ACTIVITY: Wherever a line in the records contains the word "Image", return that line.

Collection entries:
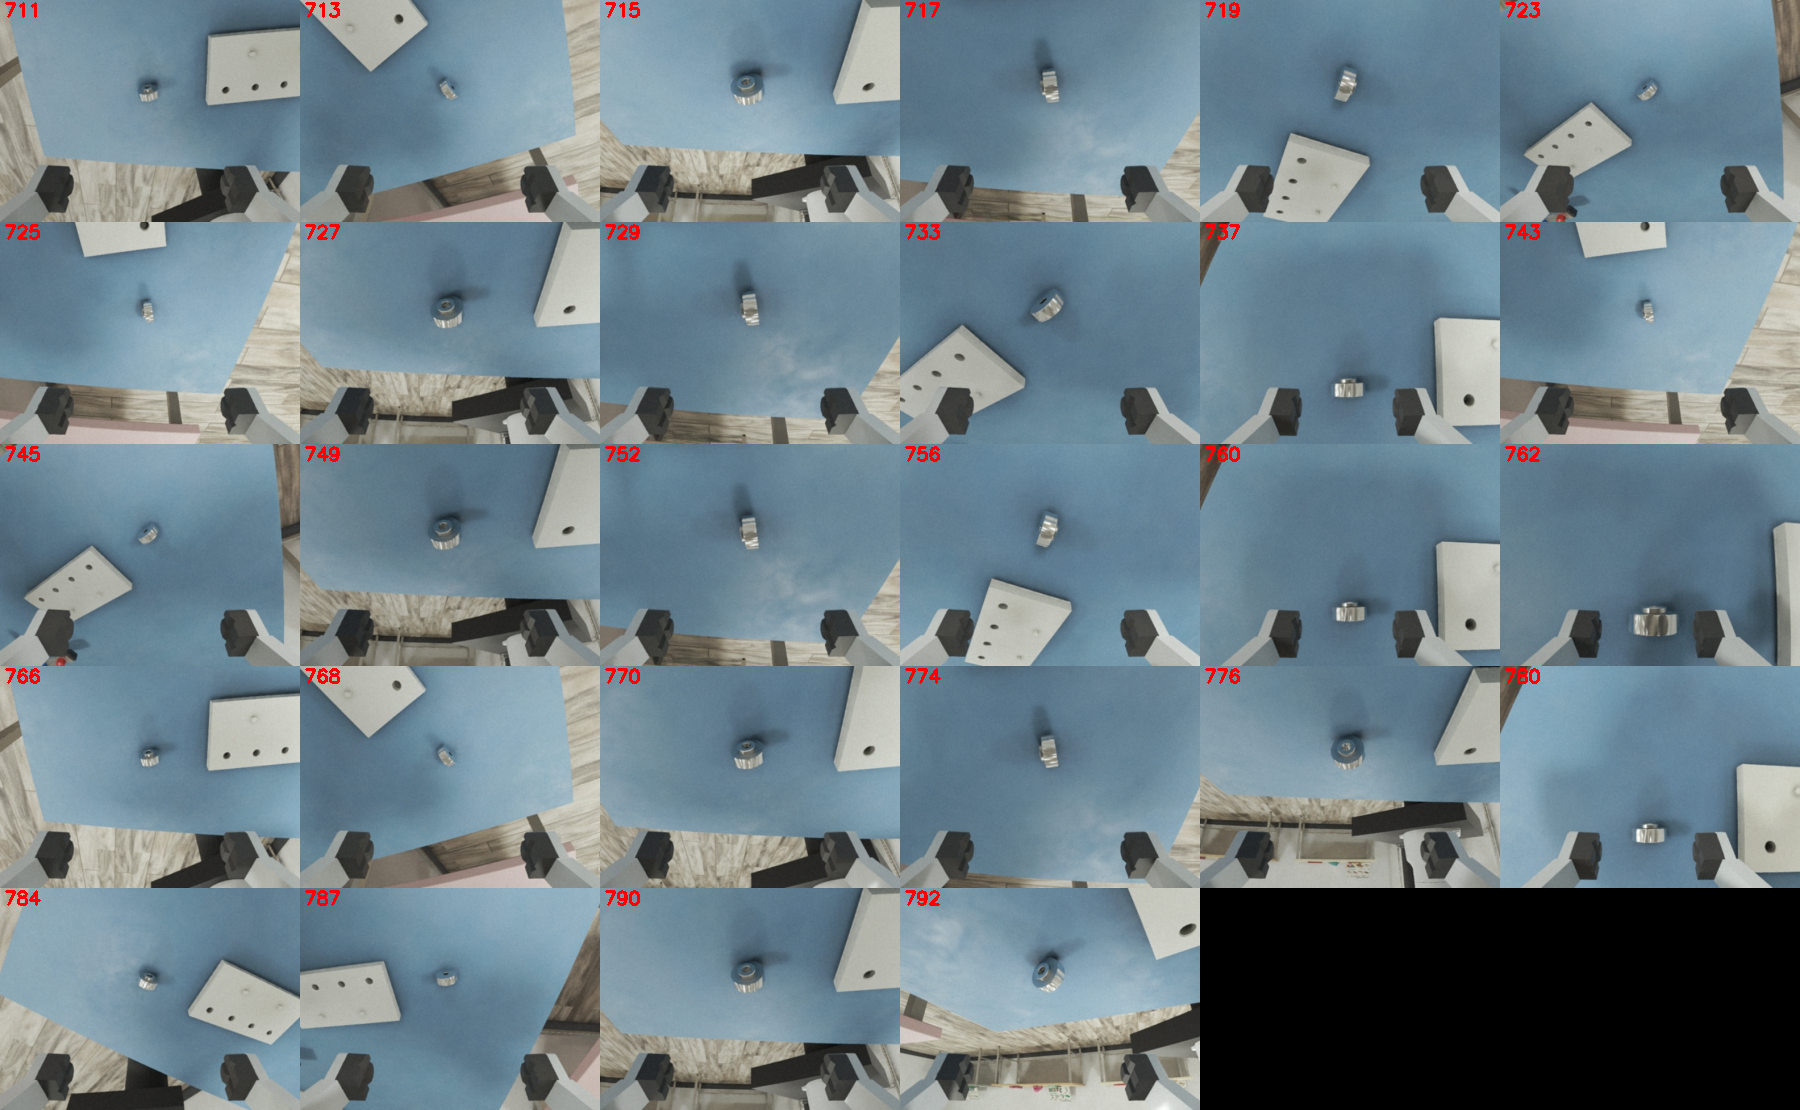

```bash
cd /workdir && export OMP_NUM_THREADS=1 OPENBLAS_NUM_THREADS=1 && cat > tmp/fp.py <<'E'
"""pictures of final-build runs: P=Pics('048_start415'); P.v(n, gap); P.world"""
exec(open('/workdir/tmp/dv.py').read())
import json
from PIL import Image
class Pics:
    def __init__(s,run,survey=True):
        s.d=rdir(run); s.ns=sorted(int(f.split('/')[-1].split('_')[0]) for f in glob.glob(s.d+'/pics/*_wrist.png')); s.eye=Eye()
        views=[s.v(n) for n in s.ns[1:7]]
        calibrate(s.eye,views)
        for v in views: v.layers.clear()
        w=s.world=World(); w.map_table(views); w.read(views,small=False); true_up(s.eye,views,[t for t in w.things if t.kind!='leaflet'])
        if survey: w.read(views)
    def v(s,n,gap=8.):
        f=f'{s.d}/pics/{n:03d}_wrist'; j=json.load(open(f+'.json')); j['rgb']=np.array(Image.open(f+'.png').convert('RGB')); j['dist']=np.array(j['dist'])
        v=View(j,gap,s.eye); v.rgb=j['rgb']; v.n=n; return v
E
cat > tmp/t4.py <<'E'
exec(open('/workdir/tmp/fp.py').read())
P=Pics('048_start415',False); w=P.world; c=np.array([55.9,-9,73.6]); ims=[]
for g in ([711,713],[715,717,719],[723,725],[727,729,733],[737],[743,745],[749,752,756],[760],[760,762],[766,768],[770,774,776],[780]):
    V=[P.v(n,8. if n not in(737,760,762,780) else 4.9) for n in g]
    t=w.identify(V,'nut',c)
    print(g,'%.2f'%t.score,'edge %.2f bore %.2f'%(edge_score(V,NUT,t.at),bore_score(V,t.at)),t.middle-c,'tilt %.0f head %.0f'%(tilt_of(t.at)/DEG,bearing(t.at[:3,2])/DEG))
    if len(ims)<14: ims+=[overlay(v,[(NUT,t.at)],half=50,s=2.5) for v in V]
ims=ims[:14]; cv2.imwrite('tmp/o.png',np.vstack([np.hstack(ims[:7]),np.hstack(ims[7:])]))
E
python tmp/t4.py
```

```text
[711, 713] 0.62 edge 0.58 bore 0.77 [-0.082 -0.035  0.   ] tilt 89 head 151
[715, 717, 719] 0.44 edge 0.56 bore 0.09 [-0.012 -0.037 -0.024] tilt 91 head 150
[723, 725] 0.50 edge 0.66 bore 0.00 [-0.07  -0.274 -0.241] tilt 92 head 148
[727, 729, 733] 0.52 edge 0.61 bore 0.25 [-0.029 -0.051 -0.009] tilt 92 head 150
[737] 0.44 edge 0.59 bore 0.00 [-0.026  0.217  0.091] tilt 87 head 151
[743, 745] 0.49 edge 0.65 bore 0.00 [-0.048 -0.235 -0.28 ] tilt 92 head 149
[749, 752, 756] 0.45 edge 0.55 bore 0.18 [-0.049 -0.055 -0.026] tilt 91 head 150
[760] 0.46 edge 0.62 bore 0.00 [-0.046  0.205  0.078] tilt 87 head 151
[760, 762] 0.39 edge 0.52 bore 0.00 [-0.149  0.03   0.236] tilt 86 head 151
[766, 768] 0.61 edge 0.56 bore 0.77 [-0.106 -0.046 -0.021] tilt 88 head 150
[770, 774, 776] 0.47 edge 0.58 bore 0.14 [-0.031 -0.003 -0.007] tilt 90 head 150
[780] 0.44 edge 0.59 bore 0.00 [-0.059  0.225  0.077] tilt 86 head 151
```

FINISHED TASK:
from PIL import Image
        f=f'{s.d}/pics/{n:03d}_wrist'; j=json.load(open(f+'.json')); j['rgb']=np.array(Image.open(f+'.png').convert('RGB')); j['dist']=np.array(j['dist'])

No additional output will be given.